Mr. Brightside

In my personal experience people can smell that trauma on you. And there's a very specific type of person who wants to save you, fix you, help you, give you a family or a relationship like you've never had. People like that are a problem of their own.

I had a horrible childhood. I was abused in every way imaginable. I carried that into my 1st MR. And I can say with absolutely certainty in my 1st MR I chose him because his demons were attractive because I was broken. He really like the idea of me being the broken one.

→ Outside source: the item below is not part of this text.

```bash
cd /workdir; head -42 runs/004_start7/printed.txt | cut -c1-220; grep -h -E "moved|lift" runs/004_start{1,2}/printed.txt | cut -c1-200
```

And that colored everything that happened after. Hence, no more MR.

My past doesn't define who I am as a wife or mother. My past doesn't define who I am as a friend. It has influenced all of those things. And I've definitely made mistakes and some repeated mistakes because of it. My past, while it did give me some toxic behaviors that I had to work hard to get past, it also gave me deep compassion, it gave me empathy, it gave me true joy because I know how dark it can be, it gave me patience, it gave me perseverance, it gave me coping skills, it gave me introspection, it gave me strength. I'm not the only one.

Yes there is a potential for a person to not realize toxic behavior isn't normal. But there is equally the potential that a person has fought a hard to not only work through that trauma but to put in the work to change their own toxic behavior they picked up from that environment. The only way to suss that out is to actually spend time getting to know them and not immediately writing them off.

I can't stop anyone on here from holding someone's past against them. If that works for you so be it. But I stand by putting the onus of a less than pretty past on a person you don't know well instead of the ex who didn't put in the work is YOUR baggage. That is no fault of some woman you just met no matter how crappy her parents may have been. Just like it wasn't her fault her parents were like that. Your exes failed you, or your picker failed you. Either way holding that against potential mates is on you. Not them. Not their up bringing. Not their past relationships.